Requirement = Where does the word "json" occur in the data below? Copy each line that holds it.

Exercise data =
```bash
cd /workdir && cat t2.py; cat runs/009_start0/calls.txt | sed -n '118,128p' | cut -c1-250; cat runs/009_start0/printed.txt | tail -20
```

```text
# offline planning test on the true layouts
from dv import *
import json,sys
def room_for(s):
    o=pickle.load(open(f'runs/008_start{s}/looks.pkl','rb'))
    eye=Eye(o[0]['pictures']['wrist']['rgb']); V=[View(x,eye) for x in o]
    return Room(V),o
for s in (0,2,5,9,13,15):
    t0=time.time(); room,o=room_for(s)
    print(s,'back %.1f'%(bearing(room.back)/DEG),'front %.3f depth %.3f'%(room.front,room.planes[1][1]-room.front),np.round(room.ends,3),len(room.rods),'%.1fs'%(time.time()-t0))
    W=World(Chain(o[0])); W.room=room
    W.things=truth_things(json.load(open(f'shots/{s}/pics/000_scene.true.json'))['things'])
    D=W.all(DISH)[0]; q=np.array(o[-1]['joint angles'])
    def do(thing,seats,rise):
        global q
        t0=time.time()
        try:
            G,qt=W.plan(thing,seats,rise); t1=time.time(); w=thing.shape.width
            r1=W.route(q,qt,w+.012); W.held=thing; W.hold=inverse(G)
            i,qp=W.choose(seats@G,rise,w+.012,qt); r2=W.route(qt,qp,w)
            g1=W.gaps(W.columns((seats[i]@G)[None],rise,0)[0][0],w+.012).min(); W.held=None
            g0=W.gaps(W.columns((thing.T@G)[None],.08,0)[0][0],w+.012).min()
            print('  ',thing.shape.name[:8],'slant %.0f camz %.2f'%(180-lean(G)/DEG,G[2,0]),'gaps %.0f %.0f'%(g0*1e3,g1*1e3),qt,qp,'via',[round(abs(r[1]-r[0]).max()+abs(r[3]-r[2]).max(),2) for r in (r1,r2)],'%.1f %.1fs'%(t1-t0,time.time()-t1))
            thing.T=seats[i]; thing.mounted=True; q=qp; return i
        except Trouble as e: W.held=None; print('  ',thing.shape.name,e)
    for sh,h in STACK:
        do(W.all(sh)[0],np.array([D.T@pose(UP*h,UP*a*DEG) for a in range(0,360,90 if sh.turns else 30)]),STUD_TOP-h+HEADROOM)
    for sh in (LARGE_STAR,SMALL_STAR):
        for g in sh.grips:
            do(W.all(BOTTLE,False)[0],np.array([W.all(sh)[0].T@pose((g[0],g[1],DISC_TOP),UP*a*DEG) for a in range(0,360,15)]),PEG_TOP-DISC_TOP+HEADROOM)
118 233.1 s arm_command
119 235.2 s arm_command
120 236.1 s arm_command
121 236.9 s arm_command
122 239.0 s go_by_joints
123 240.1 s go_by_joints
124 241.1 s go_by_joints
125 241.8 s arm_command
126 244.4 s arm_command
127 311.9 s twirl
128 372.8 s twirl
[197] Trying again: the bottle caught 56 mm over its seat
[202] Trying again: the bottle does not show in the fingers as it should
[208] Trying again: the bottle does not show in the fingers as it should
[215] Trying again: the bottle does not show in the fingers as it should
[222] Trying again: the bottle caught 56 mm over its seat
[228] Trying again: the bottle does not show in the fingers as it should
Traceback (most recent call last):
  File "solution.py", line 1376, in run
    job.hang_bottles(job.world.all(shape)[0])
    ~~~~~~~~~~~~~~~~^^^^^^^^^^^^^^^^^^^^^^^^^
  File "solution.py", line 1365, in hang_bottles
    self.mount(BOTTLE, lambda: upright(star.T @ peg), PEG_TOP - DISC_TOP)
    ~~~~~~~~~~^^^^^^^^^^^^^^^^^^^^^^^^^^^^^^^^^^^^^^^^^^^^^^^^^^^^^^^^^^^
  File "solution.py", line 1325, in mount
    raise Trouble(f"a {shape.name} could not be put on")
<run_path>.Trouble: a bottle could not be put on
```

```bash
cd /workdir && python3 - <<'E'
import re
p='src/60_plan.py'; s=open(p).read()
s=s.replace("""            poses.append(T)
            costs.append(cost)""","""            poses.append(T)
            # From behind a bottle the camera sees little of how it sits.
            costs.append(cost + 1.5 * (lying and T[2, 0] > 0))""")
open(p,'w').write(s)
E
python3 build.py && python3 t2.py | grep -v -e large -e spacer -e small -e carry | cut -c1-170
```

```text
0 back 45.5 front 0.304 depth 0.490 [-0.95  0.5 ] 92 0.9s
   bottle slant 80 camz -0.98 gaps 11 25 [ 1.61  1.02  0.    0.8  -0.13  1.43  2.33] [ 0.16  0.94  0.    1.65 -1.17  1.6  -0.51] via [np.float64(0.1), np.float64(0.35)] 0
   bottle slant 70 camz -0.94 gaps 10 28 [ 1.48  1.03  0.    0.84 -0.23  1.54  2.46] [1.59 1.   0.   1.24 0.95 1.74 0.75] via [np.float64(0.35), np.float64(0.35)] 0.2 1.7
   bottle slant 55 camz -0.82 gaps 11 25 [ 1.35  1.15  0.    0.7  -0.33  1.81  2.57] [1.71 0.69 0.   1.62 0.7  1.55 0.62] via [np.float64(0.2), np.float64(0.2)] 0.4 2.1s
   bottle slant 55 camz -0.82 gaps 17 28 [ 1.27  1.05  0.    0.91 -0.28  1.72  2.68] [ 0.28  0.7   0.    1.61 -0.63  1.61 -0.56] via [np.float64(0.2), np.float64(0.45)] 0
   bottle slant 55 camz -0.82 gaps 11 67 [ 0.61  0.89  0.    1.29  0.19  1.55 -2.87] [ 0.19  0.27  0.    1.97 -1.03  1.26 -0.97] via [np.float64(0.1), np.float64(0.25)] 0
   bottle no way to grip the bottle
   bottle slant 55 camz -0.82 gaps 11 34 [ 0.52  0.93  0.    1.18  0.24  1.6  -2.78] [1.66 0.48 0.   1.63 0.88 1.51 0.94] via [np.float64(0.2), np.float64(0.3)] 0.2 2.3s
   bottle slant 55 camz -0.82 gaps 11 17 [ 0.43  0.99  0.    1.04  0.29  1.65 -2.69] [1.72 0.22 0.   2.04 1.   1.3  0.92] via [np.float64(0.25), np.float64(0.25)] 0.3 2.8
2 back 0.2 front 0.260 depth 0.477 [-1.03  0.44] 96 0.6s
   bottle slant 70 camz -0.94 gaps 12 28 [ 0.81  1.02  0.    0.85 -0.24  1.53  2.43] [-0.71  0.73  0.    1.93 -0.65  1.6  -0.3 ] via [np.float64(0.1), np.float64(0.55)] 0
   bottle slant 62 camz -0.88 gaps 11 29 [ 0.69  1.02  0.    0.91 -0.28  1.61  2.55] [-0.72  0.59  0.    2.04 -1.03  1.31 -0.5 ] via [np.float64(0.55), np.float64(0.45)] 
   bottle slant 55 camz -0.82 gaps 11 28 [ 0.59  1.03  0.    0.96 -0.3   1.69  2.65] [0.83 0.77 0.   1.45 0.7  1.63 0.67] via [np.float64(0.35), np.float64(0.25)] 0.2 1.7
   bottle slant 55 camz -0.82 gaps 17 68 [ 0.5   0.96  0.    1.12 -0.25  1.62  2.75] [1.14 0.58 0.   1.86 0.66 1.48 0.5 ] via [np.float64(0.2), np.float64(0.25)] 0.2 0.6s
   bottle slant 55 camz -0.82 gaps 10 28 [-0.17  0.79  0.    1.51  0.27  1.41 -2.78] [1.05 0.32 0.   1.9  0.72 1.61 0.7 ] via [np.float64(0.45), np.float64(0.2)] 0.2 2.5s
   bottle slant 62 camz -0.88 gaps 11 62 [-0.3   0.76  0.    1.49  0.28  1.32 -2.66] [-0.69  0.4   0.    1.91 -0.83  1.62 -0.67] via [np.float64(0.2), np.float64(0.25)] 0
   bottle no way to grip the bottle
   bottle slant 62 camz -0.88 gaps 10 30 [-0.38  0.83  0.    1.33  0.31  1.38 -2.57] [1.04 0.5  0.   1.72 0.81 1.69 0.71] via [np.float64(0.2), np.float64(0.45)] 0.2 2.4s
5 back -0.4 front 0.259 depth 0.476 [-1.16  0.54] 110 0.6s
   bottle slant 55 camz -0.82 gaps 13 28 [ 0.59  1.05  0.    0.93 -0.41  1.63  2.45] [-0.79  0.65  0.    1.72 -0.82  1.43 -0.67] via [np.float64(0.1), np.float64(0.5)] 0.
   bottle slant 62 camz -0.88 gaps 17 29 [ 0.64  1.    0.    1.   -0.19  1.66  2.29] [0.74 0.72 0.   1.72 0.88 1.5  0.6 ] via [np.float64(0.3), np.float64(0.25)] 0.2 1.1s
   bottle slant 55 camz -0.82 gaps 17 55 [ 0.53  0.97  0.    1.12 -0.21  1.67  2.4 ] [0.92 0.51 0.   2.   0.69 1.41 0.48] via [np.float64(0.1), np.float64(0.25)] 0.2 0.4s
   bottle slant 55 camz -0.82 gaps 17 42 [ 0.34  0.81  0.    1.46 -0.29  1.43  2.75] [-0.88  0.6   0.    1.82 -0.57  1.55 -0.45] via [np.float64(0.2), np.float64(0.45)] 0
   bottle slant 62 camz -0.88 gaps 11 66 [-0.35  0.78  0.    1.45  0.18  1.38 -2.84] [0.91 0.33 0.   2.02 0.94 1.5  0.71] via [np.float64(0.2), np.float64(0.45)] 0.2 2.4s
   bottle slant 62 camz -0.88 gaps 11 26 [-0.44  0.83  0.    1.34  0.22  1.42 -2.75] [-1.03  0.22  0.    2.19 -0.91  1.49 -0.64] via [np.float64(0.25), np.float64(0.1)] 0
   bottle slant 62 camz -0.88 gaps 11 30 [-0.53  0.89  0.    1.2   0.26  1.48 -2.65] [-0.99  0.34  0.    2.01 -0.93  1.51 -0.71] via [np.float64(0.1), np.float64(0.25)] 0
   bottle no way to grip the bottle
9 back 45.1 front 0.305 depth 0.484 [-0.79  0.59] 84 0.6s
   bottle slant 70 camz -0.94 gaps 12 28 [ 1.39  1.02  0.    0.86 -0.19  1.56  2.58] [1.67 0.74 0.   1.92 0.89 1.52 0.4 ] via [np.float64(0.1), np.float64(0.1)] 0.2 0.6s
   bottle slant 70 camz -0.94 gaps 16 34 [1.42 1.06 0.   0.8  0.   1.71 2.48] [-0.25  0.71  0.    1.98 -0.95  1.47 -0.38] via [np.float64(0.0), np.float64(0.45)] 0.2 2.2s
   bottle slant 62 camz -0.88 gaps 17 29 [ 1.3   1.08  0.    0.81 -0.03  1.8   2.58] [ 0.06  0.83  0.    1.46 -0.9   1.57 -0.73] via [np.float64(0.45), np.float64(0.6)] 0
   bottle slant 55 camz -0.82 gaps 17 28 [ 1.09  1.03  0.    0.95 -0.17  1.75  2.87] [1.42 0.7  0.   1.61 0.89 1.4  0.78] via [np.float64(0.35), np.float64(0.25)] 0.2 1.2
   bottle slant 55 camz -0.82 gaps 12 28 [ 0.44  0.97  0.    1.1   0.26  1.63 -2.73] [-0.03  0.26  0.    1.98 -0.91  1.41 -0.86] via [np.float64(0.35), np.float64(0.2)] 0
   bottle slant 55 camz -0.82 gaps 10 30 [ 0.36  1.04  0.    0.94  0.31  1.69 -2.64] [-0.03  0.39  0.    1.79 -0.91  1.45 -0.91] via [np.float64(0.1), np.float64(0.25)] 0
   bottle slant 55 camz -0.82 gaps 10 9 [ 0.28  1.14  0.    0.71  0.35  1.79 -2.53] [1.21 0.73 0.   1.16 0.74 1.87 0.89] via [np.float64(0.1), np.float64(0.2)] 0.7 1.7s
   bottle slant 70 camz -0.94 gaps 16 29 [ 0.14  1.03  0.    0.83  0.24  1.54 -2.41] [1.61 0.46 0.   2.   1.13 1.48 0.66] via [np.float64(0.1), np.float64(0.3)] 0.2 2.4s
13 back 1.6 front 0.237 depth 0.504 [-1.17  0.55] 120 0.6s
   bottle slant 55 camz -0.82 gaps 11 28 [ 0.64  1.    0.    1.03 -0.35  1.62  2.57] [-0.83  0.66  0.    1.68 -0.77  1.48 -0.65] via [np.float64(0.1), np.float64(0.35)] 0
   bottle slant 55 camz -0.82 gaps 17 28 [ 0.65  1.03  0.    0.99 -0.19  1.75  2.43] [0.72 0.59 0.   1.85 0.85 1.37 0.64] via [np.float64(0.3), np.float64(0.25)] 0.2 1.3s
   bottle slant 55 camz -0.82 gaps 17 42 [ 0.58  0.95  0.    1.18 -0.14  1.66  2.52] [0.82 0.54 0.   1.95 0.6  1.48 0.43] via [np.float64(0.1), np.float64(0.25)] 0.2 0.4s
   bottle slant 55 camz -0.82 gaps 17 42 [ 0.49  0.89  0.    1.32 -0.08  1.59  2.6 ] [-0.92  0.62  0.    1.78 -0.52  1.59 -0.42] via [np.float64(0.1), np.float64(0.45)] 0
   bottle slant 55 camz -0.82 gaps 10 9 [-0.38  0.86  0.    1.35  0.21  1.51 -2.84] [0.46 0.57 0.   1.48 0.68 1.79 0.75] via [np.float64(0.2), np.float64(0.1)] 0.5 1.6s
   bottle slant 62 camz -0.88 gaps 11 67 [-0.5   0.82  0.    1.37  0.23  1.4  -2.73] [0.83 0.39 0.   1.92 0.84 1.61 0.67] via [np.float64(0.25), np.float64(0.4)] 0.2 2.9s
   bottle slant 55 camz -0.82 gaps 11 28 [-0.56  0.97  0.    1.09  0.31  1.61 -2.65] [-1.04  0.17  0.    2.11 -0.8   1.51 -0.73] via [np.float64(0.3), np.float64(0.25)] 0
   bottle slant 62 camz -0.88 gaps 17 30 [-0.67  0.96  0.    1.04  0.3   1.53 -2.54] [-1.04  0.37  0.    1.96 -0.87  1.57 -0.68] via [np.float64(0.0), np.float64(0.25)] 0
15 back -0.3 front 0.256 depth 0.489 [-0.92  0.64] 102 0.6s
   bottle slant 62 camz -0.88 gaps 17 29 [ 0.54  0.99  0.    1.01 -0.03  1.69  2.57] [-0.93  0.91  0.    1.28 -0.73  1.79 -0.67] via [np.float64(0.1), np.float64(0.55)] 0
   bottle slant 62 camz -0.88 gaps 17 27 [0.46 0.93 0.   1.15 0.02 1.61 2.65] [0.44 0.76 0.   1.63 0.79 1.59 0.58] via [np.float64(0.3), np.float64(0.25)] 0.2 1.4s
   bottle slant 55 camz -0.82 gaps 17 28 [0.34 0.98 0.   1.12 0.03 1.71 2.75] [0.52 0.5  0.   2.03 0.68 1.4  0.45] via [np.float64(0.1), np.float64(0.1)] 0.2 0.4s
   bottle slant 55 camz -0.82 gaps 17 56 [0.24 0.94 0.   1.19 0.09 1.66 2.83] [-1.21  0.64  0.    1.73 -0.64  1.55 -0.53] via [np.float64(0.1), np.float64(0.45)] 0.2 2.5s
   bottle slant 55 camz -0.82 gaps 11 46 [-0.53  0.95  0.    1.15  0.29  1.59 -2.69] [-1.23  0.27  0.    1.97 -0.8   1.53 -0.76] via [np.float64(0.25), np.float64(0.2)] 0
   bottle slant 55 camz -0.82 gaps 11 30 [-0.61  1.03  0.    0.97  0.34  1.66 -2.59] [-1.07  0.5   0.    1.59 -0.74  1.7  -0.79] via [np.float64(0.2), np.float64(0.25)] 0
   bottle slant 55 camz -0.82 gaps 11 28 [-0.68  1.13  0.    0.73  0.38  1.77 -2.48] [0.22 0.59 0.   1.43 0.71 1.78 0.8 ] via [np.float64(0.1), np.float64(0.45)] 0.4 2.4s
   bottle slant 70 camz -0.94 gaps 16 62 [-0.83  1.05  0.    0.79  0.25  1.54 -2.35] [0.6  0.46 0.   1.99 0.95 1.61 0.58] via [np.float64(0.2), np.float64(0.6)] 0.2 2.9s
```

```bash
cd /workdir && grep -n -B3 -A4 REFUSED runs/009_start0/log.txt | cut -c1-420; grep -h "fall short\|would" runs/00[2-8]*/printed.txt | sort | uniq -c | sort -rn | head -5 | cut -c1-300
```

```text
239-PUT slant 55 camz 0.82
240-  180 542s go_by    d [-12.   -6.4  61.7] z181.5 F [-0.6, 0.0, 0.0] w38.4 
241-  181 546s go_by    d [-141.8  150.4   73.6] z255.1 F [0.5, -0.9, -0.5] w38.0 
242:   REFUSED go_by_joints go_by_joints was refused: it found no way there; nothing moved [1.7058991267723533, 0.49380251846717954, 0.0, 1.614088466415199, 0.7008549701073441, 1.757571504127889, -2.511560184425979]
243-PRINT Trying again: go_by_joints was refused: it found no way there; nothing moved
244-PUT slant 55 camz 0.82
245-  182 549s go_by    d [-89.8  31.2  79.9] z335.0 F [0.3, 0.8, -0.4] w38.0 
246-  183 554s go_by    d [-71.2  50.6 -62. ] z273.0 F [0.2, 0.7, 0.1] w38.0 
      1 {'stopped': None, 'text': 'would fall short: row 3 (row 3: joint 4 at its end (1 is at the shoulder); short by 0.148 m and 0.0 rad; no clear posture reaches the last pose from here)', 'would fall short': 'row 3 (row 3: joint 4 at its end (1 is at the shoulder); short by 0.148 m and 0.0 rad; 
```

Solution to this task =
import json,sys
    W.things=truth_things(json.load(open(f'shots/{s}/pics/000_scene.true.json'))['things'])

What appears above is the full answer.